Baca berita dengan sedikit iklan, klik di sini
TEMPO.CO, Jakarta - Bank Indonesia (BI) saat ini tengah mengkaji penerbitan mata uang digital atau central bank digital currency (CDBC). “Kami masih proses kajian awal, dan kajiannya akan terus kami lakukan lebih dalam lagi seperti yang dilakukan oleh bank sentral lain di dunia,” ujar Kepala Departemen Kebijakan Sistem Pembayaran Onny Widjanarko, di kantornya, Rabu 31 Januari 2018.
Onny menuturkan pihaknya menargetkan kajian tersebut setidaknya akan selesai pada 2020 mendatang. Menurut dia proses kajian mendalam membutuhkan waktu yang cukup panjang karena kompleksitas indikator dan implikasi. “Kajian harus clear dulu kalau sudah baru diputuskan go atau not go, jadi akan kami teliti terus,” ucapnya.
Simak: Ingin Berkarir di Bank Indonesia? Ini Kriterianya
Onny menjelaskan kajian yang dilakukan mencakup tentang biaya dan keuntungan atau cost and benefit CDBC hingga referensi penerapan serta kajian yang telah lebih dulu dilakukan di negara. Salah satu negara yang telah melakukan uji coba CDBC adalah Ekuador. “Kalau belum cermat kajiannya ya nggak akan dilakukan, Inggris sudah mulai kajian sejak 2016 tapi sampai sekarang belum selesai, langkah Ekuador ini berani.”
Poin penting dari kajian itu menurutu Onny adalah terkait dengan dampak atau implikasinya terhadap stabilitas sistem moneter, sistem keuangan, sistem pembayaran, dan perlindungan konsumen. “Begitu dengan dengan kesiapan infrastruktur juga pengamanannya nanti, kami ingin melihat semuanya,” katanya. Selanjutnya, Bank Indonesia juga harus melakukan harmonisasi dan menelaah regulasi yang telah ada seperti undang-undang mata uang. “Tujuan dari CDBC ini untuk menghargai teknologi menyesuaikan, jadi nanti seperti mata uang rupiah sekarang tapi digital.”
Onny menampik jika rencana kajian CDBC dilontarkan pasca ramainya penggunaan mata uang virtual atau virtual currency seperti bitcoin. Dia menegaskan penelitian dan kajian tersebut telah dimulai khususnya oleh bank-bank sentral negara lain sejak beberapa tahun lalu.

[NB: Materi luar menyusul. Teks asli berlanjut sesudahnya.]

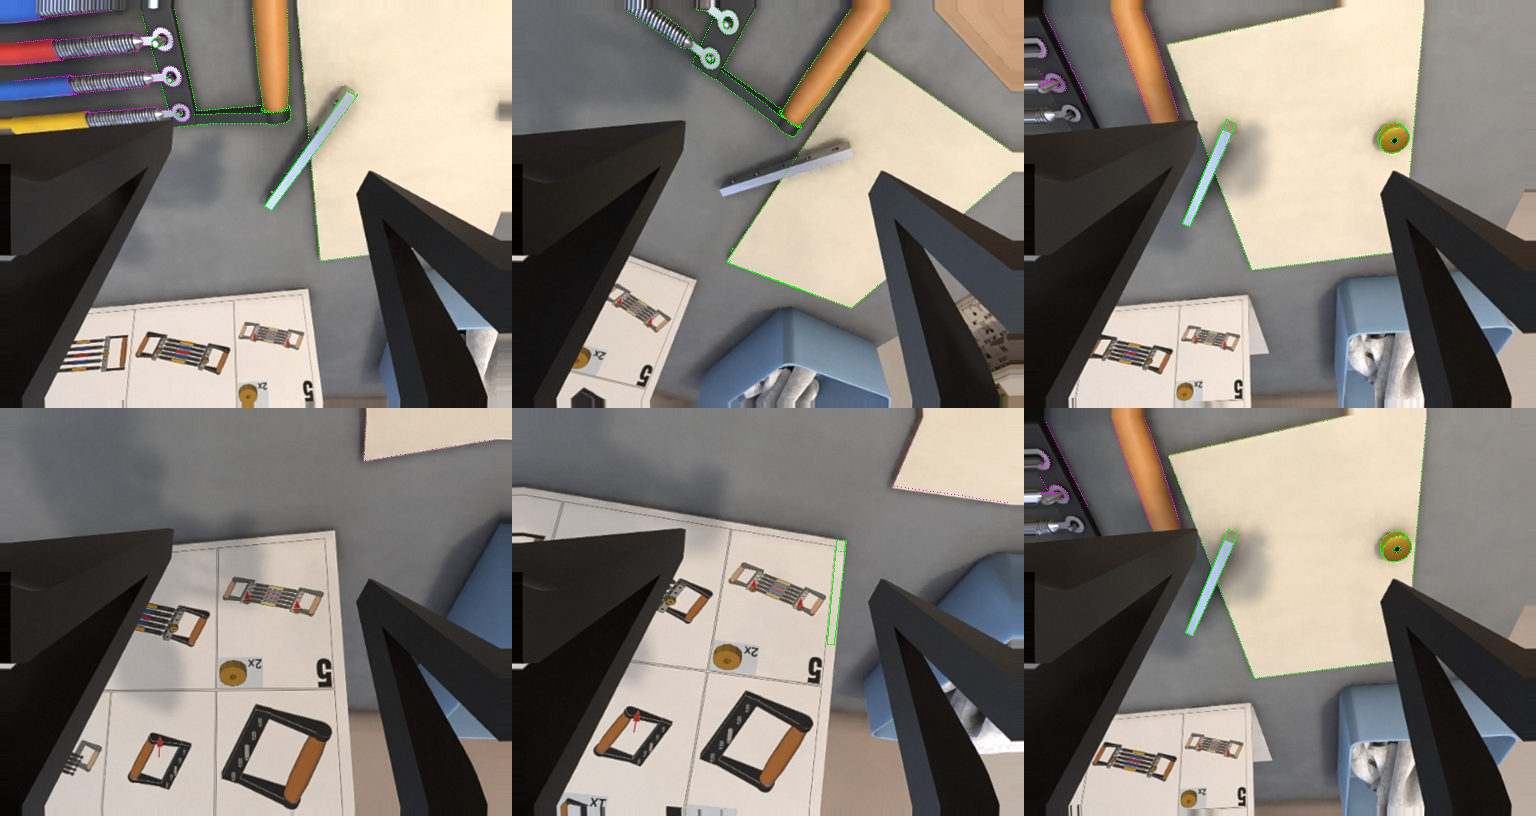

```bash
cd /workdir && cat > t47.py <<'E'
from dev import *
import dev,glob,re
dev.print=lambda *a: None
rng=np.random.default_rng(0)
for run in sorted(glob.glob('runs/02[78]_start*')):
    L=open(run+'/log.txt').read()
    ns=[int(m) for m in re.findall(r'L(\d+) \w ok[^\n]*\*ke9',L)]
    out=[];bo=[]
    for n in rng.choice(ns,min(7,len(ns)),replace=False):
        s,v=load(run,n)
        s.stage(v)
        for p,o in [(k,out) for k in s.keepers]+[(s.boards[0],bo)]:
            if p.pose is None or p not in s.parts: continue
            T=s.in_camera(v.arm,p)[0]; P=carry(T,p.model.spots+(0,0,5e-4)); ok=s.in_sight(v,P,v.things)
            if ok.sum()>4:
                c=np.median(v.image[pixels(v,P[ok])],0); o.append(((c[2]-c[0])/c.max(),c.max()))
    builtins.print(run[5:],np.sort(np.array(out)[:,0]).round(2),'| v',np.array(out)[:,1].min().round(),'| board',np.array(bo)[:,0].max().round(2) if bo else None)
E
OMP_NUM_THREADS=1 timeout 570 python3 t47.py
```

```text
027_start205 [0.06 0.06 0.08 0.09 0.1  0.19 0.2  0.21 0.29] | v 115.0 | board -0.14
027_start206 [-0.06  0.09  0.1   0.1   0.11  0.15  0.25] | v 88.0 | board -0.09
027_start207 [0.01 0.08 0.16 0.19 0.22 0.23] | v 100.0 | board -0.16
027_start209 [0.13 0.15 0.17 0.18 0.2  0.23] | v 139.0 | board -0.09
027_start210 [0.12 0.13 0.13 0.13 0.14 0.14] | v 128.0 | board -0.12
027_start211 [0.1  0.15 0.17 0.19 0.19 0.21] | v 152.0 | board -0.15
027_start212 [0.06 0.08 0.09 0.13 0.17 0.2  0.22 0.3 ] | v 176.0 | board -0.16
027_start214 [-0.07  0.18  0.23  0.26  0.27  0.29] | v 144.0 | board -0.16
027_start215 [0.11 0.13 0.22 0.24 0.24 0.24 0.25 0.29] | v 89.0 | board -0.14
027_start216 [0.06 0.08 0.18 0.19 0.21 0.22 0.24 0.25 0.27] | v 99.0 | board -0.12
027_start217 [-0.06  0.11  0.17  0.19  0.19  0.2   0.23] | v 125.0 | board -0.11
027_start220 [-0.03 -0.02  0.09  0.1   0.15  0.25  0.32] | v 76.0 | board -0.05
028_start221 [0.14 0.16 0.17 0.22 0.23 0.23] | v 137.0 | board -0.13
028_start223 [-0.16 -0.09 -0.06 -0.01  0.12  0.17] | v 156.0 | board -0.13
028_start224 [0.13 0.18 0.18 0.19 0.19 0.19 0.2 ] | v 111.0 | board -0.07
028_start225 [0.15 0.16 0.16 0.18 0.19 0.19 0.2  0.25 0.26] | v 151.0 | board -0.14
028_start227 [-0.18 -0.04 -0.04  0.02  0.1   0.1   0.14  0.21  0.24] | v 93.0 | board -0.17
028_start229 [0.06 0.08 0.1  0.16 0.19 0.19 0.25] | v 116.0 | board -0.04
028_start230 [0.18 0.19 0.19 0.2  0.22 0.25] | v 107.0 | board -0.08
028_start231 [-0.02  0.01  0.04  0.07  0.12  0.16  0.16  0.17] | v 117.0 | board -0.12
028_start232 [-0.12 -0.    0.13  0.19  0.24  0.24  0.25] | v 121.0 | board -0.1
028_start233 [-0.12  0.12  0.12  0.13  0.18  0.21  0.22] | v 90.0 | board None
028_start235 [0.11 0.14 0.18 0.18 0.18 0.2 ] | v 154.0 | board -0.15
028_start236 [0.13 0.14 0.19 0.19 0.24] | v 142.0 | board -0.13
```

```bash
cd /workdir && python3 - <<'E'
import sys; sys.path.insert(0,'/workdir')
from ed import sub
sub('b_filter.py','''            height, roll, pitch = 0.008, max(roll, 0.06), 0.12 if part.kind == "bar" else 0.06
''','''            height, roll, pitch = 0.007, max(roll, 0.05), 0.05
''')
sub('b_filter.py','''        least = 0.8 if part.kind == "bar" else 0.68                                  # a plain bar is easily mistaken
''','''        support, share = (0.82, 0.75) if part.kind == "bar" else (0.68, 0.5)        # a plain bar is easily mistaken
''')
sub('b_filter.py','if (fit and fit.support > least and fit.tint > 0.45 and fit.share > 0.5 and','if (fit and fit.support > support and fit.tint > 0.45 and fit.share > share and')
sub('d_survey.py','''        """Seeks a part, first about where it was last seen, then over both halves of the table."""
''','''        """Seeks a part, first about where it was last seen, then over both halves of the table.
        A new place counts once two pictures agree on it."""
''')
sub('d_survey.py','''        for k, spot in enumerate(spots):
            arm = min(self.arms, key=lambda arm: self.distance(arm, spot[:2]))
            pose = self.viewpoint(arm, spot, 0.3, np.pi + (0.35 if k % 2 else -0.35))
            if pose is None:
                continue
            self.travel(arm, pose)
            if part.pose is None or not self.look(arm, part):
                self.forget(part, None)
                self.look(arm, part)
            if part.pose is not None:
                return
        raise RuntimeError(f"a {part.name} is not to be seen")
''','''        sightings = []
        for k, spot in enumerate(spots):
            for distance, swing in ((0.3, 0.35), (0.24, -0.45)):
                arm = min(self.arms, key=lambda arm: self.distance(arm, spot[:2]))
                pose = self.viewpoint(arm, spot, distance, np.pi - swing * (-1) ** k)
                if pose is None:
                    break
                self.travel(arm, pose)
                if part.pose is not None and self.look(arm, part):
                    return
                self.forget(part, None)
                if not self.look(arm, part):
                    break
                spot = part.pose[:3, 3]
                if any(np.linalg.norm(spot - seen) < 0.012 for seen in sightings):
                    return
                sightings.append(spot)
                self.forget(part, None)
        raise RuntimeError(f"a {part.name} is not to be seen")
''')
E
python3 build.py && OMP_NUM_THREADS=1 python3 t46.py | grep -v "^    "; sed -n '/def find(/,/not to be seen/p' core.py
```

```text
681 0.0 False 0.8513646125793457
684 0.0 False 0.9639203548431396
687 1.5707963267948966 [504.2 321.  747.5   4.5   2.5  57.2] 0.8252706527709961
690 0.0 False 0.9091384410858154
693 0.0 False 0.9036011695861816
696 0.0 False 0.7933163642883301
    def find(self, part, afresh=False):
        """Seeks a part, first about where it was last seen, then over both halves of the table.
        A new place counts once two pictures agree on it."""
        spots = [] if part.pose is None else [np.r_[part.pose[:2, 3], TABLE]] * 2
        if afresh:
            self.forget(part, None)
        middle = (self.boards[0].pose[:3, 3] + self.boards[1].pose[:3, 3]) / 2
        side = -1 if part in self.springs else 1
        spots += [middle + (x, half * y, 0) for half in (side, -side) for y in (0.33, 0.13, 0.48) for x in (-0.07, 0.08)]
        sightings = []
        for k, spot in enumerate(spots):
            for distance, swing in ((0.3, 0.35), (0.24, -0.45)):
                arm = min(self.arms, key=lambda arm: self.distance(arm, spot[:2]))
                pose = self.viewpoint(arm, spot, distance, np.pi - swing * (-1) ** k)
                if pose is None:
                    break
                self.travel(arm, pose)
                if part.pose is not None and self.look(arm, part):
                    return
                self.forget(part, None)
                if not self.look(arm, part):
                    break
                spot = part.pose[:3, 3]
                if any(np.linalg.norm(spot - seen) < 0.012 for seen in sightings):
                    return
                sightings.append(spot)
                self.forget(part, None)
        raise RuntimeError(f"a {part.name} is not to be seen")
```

CDBC pun berbeda dengan virtual currency seperti bitcoin. “CDBC tidak volatile seperti bitcoin, lalu mereka juga ada underlying-nya, legal tender, dikeluarkan oleh regulator, diatur dalam undang-undang tidak boleh ditolak,” ujarnya.
Ekonom PT Bank Central Asia Tbk David Sumual mengungkapkan penerbitan CDBC dimungkinkan untuk dilakukan untuk menggantikan mata uang rupiah dalam bentuk kertas dan logam saat ini. “Jadi yang diharapkan ke depan uang kartal yang saat ini jumlahnya Rp 590 triliun itu berkurang, beralih ke murni digital,” katanya, kepada Tempo. David menuturkan jika ingin diterapkan di Indonesia, aspek utama yang harus diperhatikan adalah kesiapan infrastruktur. “Karena kita kan negara kepulauan ya, proyek Palapa Ring 1,2,3 misalnya masih belum selesao, kan aneh kalau di beberapa negara sudah siap sisanya belum.”
David mengatakan selain aspek infrastruktur dan teknologi, hal lain yang harus diperhatikan adalaj aspek sosiologis masyarakat. “Berarti kan nanti ke depan penggunaan smartphone harus lebih terjangkau, ini bergantung pada pendapatan masyarakat, lalu jangan lupa juga kan saat ini tidak semua penduduk tinggal di perkotaan dan sudah terbiasa dengan teknologi,” ucapnya. Kesiapan dari sisi pengamanan infrastruktur penunjang juga harus menjadi prioritas. “Sistem finansial itu harus hati-hati sekali, jangan sampai mudah diretas, jadi jangan buru-buru juga nanti malah kacau.”
Sementara itu, menurut David mata uang digital juga memiliki manfaat di antaranya sebagai bentuk efisiensi karena tak perlu lagi melakukan pencetakan mata uang kertas maupun logam, serta memudahkan regulator untuk memantau jumlah uang beredar, hingga memudahkan pelacakan aliran transaksi keuangan untuk menghindari tindak pidana pencucian uang hingga pendanaan untuk terorisme dan narkotika.